Pelayanan 14 Juli 2022 08:13:22 WIB

Berdiri 74 tahun sudah Kalurahan Wukirsari, namun tidak menyurutkan semangatnya untuk tetap berdikari untuk negeri. Di usianya kali ini, Kalurahan Wukirsari menyelenggarakan berbagai kegiatan untuk memeriahkan perayaan Hari Jadi ke-74 Kalurahan Wukirsari dengan mengusung tema “Manunggaling Rasa Handarbeni Wukirsari”. Tema kali ini memiliki makna dan filosofi yang dalam, yakni bersama-sama menyatukan segala rasa dalam memiliki Kalurahan Wukirsari. Tak kalah menarik, logo yang dirangkai oleh desain grafis dan Tim Media Wukirsari pun juga mempunyai makna yang mendalam. Angka 74 menunjukkan usia Kalurahan Wukirsari yang berdiri sejak 1948; pita berwarna merah putih memiliki makna Wukirsari berjiwa nasionalisme dan Wukirsari merupakan bagian dari Bangsa Indonesia; warna emas melambangkan kejayaan, warna perak melambangkan ketegasan; 4 biji dalam satu batang padi menggambarkan Wukirsari berasal dari 4 kalurahan lama; 16 helai daun dalam satu batang padi menggambarkan Wukirsari saat ini memiliki 16 padukuhan; canting, kain, dan gunungan menggambarkan budaya, kekayaan, dan kearifan lokal yang dimiliki Kalurahan Wukirsari sejak dahulu kala dan masih akan selalu dilestarikan keberadaannya.

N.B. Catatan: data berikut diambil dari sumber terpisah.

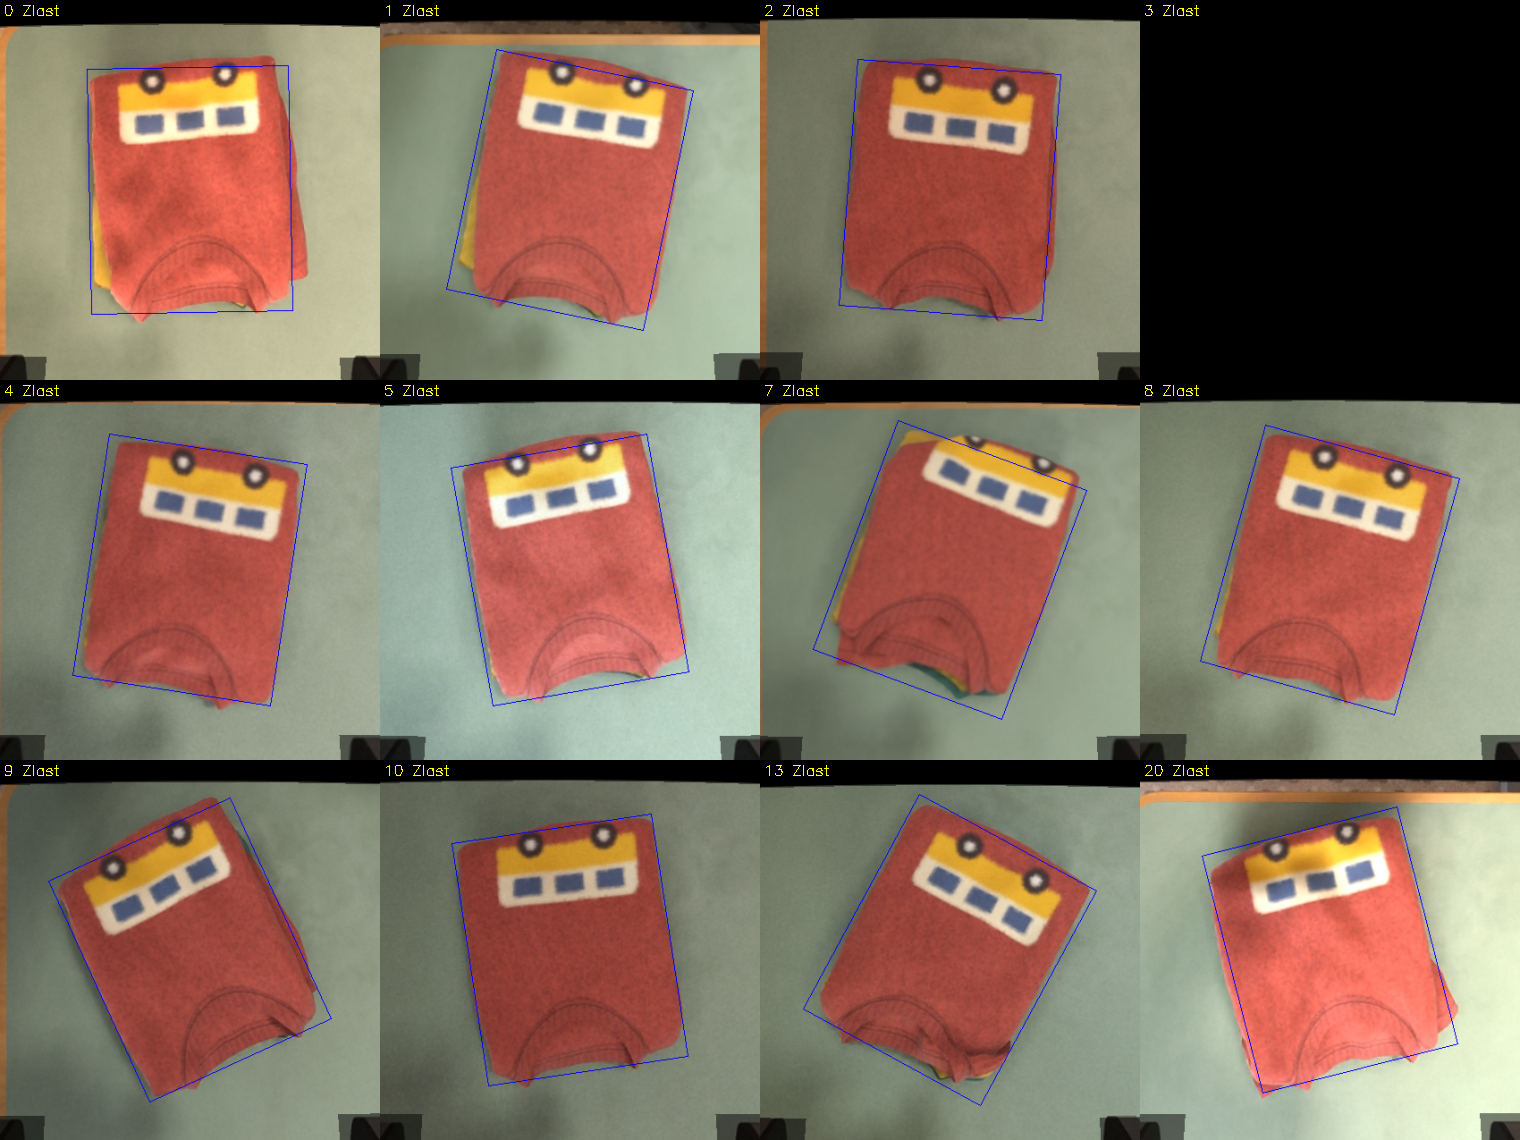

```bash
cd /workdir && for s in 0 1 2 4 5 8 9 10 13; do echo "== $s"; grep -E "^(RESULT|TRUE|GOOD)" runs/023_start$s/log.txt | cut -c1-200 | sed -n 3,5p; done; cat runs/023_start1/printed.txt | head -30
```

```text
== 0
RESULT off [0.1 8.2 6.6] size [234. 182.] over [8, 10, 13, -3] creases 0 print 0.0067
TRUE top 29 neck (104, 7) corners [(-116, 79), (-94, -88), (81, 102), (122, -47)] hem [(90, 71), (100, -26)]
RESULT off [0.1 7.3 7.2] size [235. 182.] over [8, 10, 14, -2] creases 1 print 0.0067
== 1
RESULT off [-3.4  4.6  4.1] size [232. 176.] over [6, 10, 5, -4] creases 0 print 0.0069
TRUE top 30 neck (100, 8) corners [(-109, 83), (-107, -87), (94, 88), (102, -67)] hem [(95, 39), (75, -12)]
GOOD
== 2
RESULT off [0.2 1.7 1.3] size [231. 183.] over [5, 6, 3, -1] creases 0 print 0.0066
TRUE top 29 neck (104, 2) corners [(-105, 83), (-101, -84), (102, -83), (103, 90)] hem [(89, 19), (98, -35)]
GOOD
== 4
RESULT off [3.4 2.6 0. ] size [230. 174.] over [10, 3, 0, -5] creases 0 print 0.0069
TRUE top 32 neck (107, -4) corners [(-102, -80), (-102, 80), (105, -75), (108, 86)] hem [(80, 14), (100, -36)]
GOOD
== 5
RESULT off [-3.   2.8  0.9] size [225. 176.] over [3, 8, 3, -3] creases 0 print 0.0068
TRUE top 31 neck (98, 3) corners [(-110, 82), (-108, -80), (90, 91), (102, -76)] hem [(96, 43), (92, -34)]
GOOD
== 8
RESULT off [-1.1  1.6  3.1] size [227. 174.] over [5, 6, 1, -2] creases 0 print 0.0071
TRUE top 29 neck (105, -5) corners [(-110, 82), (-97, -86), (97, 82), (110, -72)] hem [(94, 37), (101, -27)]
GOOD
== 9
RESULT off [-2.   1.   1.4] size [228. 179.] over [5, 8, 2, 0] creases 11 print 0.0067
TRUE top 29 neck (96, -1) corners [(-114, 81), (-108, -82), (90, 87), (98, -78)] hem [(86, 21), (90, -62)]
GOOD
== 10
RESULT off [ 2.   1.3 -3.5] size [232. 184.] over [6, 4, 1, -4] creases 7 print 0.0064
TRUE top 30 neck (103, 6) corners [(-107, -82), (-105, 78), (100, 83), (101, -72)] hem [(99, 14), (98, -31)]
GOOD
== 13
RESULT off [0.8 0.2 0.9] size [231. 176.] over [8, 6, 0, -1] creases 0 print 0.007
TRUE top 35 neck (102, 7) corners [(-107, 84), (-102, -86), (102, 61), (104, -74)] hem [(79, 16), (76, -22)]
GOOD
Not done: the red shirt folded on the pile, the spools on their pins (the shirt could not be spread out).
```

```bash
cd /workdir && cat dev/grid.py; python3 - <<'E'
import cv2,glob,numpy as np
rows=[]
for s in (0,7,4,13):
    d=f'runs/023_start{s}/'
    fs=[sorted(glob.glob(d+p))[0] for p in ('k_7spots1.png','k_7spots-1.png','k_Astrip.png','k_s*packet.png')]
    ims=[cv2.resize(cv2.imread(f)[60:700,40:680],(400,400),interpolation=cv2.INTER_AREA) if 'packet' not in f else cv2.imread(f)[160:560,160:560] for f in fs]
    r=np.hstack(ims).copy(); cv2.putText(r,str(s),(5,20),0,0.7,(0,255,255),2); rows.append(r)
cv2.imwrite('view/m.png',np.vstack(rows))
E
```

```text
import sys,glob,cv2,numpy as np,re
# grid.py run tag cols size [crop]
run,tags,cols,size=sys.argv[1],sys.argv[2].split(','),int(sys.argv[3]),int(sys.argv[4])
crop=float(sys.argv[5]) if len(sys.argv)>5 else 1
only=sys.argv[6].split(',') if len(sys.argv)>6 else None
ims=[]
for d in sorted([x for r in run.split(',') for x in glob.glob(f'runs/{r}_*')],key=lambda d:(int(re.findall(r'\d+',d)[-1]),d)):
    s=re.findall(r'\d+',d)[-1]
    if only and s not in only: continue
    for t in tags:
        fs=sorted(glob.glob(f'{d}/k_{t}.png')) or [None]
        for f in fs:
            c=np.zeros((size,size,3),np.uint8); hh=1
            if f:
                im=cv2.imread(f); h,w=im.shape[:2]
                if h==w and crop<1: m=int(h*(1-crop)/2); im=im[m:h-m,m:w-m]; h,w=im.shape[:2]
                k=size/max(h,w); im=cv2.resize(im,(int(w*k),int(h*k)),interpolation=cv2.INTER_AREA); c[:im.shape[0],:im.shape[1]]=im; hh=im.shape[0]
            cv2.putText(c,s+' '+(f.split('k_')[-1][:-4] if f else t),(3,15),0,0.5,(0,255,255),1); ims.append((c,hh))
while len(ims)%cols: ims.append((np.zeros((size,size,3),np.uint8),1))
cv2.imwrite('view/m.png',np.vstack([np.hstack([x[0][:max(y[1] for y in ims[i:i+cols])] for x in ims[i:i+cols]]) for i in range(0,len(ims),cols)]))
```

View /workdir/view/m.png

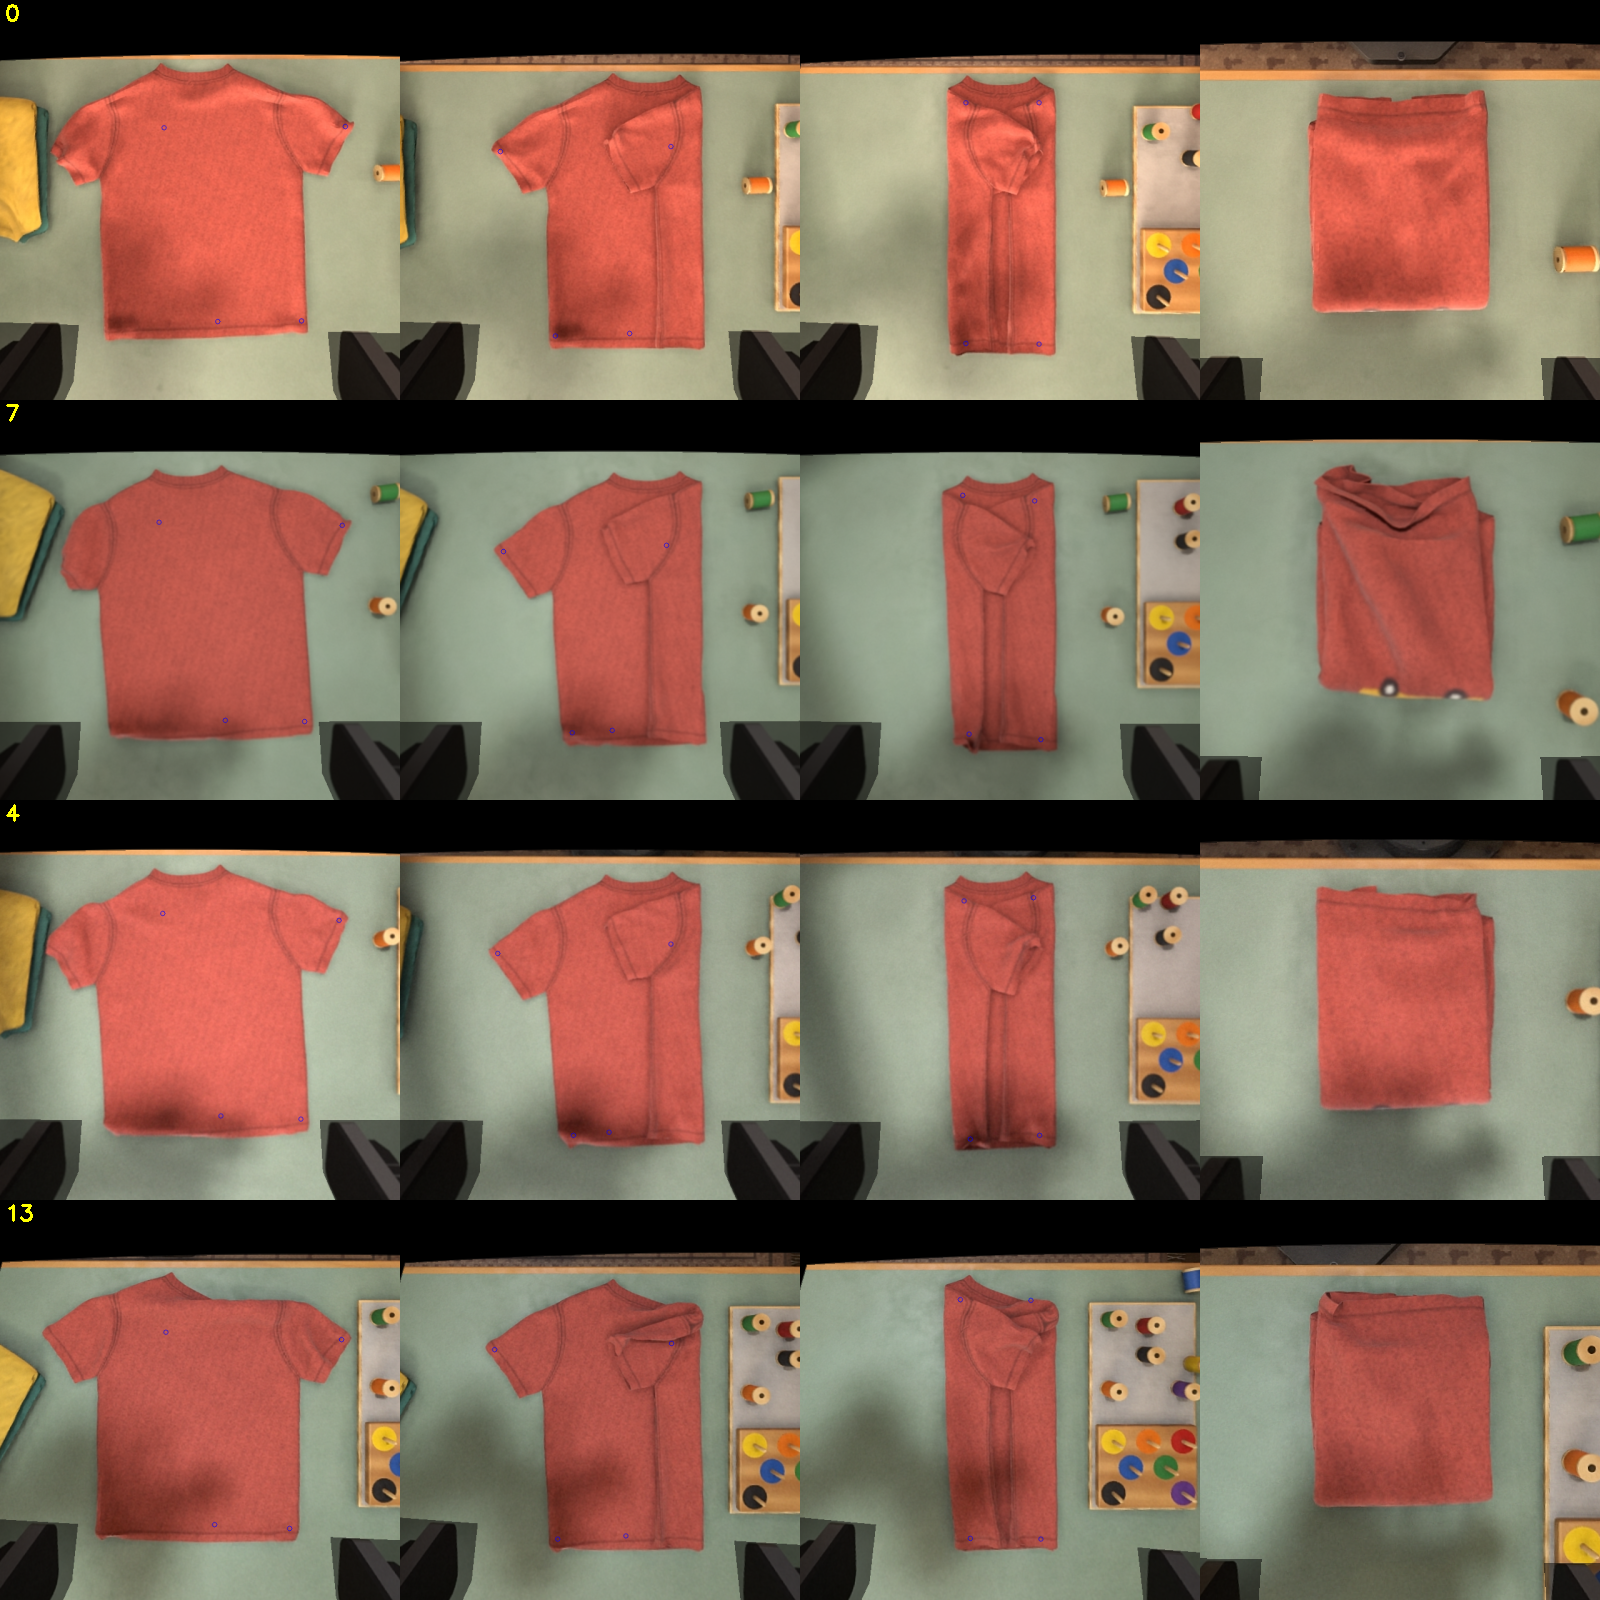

Adapun serangkaian acara yang dilaksanakan dalam memperingati Hari Jadi ke-74 Kalurahan Wukirsari ini, yakni agenda pertama adalah Lomba Video Profil Potensi Padukukan yang sudah dimulai sejak bulan april 2022 sampai di puncak pengumuman pada 17 Juni 2022, dan dimenangkan oleh Padukuhan Karangtalun, Cengkehan, dan Manggung.
Selanjutnya, senam massal yang diadakan pada awal Juni 2022. Senam massal yang diikuti seluruh warga Kalurahan Wukirsari ini berlangsung meriah. Berbagai doorprize disediakan oleh panitia untuk peserta senam. Pada minggu berikutnya, Gowes Sepeda Santai dan Donor Darah bersama PMI Bantul. Untuk rute gowes kali ini melewati 16 padukuhan di Kalurahan Wukirsari. Dalam perjalanan, peserta disuguhi hijaunya sawah dan pegunungan kekayaan Wukirsari serta berbagai obyek wisata baru di Kalurahan Wukirsari.
Selanjutnya, ada kegiatan Lomba Siskamling per-padukuhan. Lomba kali ini berlangsung selama 4 malam dan dilaksanakan di Kantor Kalurahan Wukirsari setelah Isya’. Malam selanjutnya tepatnya tanggal 16 Juni 2022 sesuai tanggal lahir Wukirsari diadakan kegiatan doa bersama dan pengajian. Doa bersama kali ini dipimpin oleh KH. Ahmad Zabidi Marzuki LC dari Pondok Pesantren Ar-Romly Giriloyo. Tak lupa, pemotongan tumpeng juga dilakukan sebagai tanda bahwa 74 tahun sudah Kalurahan Wukirsari berdiri untuk negeri dan tanda mensyukuri Wukirsari yang sudah genap berusia 74 tahun.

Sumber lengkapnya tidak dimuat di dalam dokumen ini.